A João Paulo 2º cabia conquistar multidões, ser o rosto público simpático, enquanto para Ratzinger cabia o papel de tomar as medidas duras e dogmáticas para disciplinar a Igreja: e falamos de um projeto de apoio às reformas neoliberais, de inserção da Igreja no Globo baseada na diretriz Oeste x Leste (Capitalismo contra Socialismo) -- ignorando o Norte x Sul (a tensão entre países ricos e pobres) -- e uma visão sobre a pobreza assistencial e meramente caridosa. Dessa forma, os dois papados precisam ser vistos em perspectiva, dentro de um contexto no qual a Igreja larga o papel reformismo e coloca-se ao lado da reação financista dos anos 70: era preciso construir um novo mundo que tivesse espaço para a Igreja e não mais adapta-la às mudanças trazidas pelas conquistas científicas e tecnológicas -- além dos efeitos da luta por democratização política.

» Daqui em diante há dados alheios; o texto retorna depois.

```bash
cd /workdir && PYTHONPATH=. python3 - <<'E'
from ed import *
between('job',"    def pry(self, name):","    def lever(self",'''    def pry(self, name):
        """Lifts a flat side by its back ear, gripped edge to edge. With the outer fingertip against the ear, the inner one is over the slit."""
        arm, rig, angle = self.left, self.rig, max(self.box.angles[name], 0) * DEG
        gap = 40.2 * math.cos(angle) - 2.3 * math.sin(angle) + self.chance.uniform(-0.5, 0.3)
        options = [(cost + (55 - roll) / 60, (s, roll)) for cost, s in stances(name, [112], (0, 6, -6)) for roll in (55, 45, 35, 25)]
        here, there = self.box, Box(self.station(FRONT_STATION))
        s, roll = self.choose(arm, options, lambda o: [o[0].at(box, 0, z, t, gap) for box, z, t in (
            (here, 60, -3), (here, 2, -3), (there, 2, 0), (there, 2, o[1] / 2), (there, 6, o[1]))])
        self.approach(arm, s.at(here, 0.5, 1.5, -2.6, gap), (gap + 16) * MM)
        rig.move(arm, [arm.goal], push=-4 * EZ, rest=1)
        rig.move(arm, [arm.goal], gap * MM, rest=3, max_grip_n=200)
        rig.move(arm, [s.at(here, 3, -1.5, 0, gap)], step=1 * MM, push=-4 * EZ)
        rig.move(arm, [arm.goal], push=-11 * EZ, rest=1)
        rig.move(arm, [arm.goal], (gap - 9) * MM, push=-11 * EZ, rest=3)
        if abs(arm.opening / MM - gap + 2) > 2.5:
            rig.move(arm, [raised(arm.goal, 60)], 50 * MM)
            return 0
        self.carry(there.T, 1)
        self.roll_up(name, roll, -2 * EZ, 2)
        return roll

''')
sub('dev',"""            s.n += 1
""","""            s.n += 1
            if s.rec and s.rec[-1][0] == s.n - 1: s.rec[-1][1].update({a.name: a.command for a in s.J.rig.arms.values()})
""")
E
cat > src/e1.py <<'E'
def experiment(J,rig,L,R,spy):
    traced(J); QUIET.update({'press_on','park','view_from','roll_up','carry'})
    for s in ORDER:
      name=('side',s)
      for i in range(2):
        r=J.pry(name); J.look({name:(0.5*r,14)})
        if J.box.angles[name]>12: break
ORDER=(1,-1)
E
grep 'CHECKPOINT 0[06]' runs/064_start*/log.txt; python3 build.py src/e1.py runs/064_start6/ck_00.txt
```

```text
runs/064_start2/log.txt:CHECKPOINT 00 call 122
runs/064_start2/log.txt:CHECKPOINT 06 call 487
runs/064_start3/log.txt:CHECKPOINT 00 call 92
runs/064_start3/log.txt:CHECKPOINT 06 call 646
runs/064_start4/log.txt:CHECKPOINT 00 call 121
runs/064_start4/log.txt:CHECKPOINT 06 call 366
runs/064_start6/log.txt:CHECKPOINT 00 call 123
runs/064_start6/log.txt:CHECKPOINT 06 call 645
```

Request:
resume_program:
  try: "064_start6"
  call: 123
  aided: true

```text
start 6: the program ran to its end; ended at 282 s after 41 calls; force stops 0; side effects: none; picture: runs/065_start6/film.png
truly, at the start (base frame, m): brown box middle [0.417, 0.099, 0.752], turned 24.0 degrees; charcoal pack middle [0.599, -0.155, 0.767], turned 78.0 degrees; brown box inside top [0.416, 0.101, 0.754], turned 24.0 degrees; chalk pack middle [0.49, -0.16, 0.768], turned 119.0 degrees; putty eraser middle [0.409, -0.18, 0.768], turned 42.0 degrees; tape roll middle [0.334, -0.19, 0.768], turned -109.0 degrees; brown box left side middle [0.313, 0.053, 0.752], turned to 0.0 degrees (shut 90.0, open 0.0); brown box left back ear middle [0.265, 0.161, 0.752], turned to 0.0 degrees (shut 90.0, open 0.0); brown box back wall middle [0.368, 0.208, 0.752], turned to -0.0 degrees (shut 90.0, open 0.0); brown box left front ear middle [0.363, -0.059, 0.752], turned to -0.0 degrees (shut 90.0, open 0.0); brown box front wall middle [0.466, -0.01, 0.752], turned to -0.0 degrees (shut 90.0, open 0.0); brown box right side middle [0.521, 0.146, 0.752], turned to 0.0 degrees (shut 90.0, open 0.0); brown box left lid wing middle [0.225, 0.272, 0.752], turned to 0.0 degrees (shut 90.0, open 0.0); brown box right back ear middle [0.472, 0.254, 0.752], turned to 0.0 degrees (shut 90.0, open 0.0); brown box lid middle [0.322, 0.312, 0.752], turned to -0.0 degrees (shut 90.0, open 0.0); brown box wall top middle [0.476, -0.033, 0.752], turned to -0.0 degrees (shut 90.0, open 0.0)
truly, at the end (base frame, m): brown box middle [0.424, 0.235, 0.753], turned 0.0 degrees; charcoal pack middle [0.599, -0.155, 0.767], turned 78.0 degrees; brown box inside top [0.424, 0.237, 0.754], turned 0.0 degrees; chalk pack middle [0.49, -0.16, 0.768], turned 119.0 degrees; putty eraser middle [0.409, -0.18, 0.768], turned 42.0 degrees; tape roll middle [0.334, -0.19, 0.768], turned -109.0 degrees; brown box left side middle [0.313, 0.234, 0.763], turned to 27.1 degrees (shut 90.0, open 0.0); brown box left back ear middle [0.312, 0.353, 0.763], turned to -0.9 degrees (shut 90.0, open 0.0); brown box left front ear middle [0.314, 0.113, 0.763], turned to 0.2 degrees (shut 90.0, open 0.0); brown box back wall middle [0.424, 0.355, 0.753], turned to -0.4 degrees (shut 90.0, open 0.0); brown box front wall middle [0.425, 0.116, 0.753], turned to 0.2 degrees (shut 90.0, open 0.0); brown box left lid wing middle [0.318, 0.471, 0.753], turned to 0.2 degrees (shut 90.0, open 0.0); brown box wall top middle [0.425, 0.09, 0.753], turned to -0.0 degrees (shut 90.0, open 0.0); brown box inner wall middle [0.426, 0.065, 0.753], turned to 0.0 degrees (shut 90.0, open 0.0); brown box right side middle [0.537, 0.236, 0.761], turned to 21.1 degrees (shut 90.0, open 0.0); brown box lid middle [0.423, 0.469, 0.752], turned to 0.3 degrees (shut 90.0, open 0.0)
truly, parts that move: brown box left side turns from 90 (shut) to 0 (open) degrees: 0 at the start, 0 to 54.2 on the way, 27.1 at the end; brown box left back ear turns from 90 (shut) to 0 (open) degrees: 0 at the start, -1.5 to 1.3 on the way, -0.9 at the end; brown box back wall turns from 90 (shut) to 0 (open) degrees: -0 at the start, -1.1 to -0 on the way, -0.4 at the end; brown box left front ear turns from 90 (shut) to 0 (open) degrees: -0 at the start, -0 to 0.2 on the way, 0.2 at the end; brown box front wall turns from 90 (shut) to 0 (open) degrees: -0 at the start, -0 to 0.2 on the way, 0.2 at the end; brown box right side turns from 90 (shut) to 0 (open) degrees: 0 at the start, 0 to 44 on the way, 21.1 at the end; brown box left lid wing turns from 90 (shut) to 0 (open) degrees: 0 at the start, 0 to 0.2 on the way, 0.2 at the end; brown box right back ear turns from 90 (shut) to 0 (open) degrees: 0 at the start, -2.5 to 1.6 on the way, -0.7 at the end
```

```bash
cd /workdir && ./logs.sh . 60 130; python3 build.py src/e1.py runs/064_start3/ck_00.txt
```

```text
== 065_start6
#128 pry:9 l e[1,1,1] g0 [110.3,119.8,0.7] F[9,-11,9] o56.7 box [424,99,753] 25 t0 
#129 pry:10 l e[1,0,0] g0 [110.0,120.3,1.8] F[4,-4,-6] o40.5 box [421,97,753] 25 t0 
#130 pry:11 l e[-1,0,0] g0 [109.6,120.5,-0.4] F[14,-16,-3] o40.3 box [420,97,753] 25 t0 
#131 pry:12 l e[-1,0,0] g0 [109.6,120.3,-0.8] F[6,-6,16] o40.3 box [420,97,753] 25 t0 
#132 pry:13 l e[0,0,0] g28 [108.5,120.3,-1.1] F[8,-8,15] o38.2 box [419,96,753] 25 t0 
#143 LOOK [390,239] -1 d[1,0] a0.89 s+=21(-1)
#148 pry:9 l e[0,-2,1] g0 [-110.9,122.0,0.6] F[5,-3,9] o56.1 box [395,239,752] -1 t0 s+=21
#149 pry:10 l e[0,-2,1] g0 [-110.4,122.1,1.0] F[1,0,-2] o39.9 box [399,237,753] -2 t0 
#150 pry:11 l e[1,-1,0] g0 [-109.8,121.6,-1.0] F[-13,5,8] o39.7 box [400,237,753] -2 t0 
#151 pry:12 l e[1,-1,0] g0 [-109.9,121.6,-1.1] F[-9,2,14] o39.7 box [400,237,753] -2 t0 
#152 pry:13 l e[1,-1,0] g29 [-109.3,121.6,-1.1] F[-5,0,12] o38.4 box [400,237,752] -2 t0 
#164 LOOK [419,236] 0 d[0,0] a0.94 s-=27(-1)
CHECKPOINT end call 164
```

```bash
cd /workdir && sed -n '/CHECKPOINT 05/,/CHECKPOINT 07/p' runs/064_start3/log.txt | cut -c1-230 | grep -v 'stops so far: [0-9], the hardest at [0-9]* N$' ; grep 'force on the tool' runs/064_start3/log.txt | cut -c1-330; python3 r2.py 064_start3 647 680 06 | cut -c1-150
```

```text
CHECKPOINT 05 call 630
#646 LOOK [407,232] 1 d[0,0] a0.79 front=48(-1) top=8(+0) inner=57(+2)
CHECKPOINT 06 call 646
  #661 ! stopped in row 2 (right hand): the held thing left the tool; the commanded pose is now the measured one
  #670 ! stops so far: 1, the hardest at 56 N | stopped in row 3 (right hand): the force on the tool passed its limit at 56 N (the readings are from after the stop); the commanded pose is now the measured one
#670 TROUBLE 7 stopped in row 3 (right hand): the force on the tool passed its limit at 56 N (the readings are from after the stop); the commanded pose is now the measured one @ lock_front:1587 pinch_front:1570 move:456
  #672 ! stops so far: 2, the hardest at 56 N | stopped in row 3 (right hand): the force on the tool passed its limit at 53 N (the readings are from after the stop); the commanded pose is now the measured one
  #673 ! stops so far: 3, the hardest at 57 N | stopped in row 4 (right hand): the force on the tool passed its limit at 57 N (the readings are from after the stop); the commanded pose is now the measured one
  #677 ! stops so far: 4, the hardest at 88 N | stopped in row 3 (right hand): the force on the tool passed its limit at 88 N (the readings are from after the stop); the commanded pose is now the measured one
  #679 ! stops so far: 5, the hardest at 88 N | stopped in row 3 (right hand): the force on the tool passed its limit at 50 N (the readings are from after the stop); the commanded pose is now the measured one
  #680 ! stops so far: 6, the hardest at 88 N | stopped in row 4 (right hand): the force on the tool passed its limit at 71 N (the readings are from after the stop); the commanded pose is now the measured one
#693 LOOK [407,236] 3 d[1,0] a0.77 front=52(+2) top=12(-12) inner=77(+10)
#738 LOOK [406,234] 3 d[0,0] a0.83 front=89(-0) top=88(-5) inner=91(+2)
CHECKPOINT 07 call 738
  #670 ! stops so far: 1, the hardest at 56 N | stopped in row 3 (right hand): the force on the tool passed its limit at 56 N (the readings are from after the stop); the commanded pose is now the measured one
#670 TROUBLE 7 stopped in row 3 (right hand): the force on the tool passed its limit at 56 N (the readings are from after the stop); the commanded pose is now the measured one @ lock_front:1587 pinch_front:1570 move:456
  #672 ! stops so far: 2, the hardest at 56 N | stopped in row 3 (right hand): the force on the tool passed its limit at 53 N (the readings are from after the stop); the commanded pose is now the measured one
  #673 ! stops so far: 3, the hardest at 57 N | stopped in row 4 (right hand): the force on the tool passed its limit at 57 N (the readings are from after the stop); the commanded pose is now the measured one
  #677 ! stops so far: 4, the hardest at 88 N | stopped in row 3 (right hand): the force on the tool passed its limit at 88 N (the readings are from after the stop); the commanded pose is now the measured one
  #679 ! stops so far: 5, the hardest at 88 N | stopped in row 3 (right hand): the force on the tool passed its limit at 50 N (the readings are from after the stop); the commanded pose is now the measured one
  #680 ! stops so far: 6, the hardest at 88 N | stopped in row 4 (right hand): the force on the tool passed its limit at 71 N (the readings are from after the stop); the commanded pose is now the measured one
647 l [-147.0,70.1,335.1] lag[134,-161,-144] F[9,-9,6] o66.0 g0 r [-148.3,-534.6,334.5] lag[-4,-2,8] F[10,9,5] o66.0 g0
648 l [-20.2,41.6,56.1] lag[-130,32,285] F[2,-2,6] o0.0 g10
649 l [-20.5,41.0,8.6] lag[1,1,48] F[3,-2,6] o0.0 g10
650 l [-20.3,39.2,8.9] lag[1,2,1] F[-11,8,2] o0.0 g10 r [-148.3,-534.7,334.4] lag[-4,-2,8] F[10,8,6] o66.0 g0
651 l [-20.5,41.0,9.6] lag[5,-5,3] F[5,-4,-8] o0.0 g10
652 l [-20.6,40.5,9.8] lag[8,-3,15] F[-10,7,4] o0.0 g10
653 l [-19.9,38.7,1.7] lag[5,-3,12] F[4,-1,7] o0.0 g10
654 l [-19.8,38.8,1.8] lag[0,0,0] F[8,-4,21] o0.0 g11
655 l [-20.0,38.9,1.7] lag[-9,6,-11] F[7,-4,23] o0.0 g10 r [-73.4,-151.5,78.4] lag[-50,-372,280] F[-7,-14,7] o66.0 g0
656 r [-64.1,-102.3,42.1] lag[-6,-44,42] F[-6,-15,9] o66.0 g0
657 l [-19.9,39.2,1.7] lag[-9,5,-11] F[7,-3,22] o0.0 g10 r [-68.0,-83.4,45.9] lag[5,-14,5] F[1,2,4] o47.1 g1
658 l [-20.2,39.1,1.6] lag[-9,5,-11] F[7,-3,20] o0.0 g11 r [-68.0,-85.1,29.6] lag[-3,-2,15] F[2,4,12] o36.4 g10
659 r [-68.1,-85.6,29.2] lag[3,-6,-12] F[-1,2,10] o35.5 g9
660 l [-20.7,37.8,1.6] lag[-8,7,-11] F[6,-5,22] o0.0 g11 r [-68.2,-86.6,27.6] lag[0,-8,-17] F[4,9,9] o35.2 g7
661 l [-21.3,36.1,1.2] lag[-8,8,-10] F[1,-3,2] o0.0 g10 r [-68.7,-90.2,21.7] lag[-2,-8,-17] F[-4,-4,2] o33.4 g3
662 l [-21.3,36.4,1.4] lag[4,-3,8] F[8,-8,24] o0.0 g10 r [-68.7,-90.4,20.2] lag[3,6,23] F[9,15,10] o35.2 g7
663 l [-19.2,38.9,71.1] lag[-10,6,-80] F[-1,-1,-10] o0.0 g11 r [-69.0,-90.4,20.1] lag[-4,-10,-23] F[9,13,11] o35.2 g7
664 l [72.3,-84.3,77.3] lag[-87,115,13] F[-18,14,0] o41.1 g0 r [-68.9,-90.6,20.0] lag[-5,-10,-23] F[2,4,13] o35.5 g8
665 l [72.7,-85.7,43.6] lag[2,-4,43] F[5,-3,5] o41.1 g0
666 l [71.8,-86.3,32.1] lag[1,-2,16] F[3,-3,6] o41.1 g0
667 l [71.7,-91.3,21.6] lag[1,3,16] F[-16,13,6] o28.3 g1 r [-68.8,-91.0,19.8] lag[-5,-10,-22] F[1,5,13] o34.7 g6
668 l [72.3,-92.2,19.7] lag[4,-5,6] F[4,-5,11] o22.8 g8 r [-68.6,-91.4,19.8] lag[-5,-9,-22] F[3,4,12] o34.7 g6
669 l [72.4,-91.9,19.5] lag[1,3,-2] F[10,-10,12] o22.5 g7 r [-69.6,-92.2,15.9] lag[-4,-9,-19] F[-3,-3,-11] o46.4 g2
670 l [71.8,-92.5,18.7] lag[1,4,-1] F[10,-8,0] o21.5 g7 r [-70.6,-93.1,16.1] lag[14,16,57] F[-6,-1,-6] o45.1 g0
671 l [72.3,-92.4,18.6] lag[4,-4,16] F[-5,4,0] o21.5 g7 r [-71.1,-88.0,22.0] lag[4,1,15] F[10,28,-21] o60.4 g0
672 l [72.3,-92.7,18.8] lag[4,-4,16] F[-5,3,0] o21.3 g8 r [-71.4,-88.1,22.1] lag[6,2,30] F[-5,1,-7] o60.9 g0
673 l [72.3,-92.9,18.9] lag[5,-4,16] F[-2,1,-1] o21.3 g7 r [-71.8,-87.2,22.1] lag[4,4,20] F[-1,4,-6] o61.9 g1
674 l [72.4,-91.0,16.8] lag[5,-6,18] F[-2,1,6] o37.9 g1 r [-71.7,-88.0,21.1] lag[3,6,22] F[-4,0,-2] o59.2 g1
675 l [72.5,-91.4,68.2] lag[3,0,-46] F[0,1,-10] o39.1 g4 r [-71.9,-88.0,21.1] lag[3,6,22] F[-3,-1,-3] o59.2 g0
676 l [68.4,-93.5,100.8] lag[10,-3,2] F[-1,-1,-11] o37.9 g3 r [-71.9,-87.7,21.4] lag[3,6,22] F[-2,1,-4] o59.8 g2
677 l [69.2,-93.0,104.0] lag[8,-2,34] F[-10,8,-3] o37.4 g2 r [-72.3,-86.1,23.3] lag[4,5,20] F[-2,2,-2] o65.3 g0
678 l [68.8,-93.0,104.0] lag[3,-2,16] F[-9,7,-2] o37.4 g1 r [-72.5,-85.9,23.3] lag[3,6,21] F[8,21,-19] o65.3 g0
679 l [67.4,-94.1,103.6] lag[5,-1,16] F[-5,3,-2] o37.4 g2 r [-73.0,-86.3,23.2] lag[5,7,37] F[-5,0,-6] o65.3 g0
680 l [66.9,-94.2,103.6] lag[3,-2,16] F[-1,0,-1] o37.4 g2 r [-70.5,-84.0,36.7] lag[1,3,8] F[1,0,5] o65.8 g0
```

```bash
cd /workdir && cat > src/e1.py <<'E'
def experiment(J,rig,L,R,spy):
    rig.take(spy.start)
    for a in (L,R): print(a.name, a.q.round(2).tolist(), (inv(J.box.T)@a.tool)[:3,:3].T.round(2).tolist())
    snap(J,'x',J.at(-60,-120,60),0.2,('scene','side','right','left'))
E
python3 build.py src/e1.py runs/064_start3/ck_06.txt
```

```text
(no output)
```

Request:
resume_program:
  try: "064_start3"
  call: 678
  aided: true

A Igreja, assim, perdia o ímpeto reformista assumido desde os tempos da encíclica Rerum Novarum, datada dos finais do século 19º, quando ela se inseriu no contexto de disputa da chamada questão social para garantir a própria sobrevivência. Sobreviver, agora, implicaria na tarefa de moldar o mundo e não mais ser moldada por ele. E a globalização move-se à base de Internet e, também, se assenta sobre a organização que anteviu a organização internacionalista burocrática, qual seja, a própria Igreja. Nesse sentido, o Vaticano, sob João Paulo 2º e Ratzinger, mostrou um empenho seletivo com a democracia. Houve pouco empenho na crítica às ditaduras militares latino-americanas -- João Paulo 2º, por exemplo, visitou Pinochet em um dos pontos altos da ditadura chilena --, ao contrário do que se via no Leste Europeu. O problema, por certo, não era o autoritarismo. Bento 16 seguiu a mesma fórmula nos últimos anos.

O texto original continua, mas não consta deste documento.